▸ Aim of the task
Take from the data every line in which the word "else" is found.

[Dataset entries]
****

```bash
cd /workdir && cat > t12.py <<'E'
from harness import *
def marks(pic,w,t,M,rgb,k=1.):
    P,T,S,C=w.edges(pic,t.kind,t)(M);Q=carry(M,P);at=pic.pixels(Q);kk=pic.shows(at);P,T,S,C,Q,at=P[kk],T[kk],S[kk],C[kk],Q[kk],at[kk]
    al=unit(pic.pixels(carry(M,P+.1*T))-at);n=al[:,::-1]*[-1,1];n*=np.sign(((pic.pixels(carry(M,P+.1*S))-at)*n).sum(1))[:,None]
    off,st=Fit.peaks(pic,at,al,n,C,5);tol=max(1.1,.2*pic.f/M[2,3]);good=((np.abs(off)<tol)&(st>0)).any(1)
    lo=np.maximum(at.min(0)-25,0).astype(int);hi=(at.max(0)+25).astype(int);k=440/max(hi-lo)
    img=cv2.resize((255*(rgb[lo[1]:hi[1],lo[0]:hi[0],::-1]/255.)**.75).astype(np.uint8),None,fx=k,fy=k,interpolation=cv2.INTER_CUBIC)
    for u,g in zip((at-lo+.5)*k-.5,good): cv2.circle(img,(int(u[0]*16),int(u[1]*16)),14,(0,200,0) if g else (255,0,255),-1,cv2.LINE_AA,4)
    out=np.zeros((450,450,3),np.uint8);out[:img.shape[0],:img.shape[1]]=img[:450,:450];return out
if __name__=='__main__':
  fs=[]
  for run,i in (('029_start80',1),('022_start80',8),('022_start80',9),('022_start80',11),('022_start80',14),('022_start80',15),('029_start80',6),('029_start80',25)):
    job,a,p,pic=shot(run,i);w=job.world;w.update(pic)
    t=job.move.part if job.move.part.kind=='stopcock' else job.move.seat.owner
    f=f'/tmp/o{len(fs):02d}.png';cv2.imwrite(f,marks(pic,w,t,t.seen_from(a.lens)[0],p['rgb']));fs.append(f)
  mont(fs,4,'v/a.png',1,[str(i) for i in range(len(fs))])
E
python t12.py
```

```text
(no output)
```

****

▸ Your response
    for u,g in zip((at-lo+.5)*k-.5,good): cv2.circle(img,(int(u[0]*16),int(u[1]*16)),14,(0,200,0) if g else (255,0,255),-1,cv2.LINE_AA,4)
    t=job.move.part if job.move.part.kind=='stopcock' else job.move.seat.owner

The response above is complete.